There are transaction costs that operate in other ways as well – a scheduled bilateral meeting is a commitment to exclusively talk to each other for at least close to an hour. And sometimes when you want to meet someone for the purpose of catching up, you aren’t sure if you can spend an hour with them without either of you getting bored. And so you put off that gencu.

The beauty of a scheduled reunion is that it takes into account both these costs. Firstly, by ensuring a large number of people congregate at one place at one time, it amortises (among all the counterparties you meet) the cost of having travelled to the meeting. Secondly, given that there are so many people around there, you don’t have an obligation to talk to anyone beyond the time when it’s pleasant for both of you (sadly, IIMB has outlawed alcohol on campus during the last decade so “i’ll go get a refill” trick of walking away won’t work).
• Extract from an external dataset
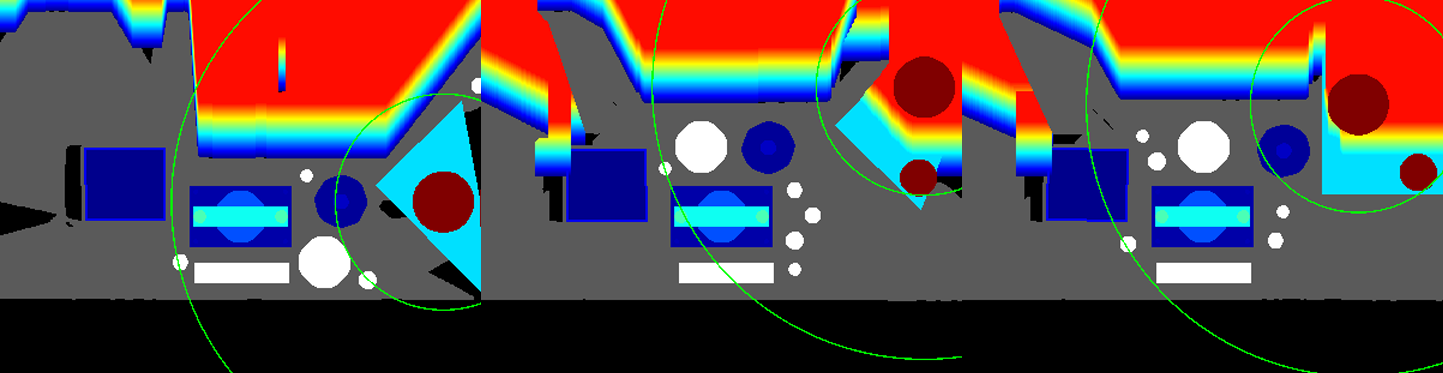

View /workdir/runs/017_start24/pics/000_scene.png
The other great thing about a scheduled reunion (organised by the Alma Mater’s alumni office) is that it acts as what Thomas Schelling termed as “focal points“. Focal points are basically solutions to coordination games where each player plays in a natural or obvious way, expecting others to play the same way as well, so that they coordinate.

Now let’s say that the IIMB Class of 2006 decided to all meet sometime during the course of the year. Coordinating on a date would have been impossible, with any arbitrarily chosen date attracting too few people for network effects to take effect.

With the alumni office proposing a date and venue, it now becomes an “obvious solution” to everyone coming together and going through a process on that date (anchoring is also involved). People are willing to make the investment to meet on that date because they expect others to be there as well. So I’ve registered for this weekend’s event with the expectation that a large number of my batchmates would have done so as well, and each of them would have in turn registered for a similar reason.

Over the next couple of days I expect to spend a lot of time with people I’ve anyway been in touch with over the last 10 years. I might also spend a small amount of time with people I don’t really want to meet. But there is a large number of people I want to keep in touch with, but can’t due to transaction costs, and that is where I expect the reunion to add most value!